I miss the laughter in the hallways. I miss the exclamations of joy following scientific breakthroughs or successful exam performances. I miss the carefree banter and teasing amongst faculty and students. I even miss the bad stuff, like students lamenting about a challenging instructor or researchers complaining about unfair reviewers. I miss it all!
Zoom is serviceable, but it isn't the same as being together in person. Masks are critically important, but they obscure the depth of emotions that make this career so interesting and this job so worthwhile.
Yet we trudge onward, doing what is necessary to protect those around us. We face another year dealing with an insidious virus that shows few signs of stopping. The immediate future remains murky.

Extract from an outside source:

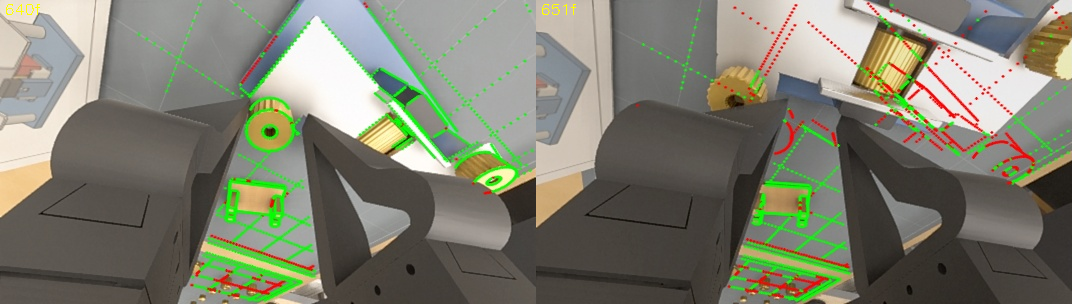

Yet, despite the uncertainty, many things are guaranteed. I know that NUIP trainees and faculty will continue to perform at an exemplary level, despite the hurdles thrown their way. I know that we will continue to publish papers in prominent journals and win national grants and awards. I know that we will offer high impact learning activities, including exciting bench research and clinical and community engagement experiences. I know that our PhD students will complete rigorous dissertations and that our CMP students will again crush the credentialing exam to become registered dietitians. And I know that we will continue to deliver important nutrition programs to Utahans in need.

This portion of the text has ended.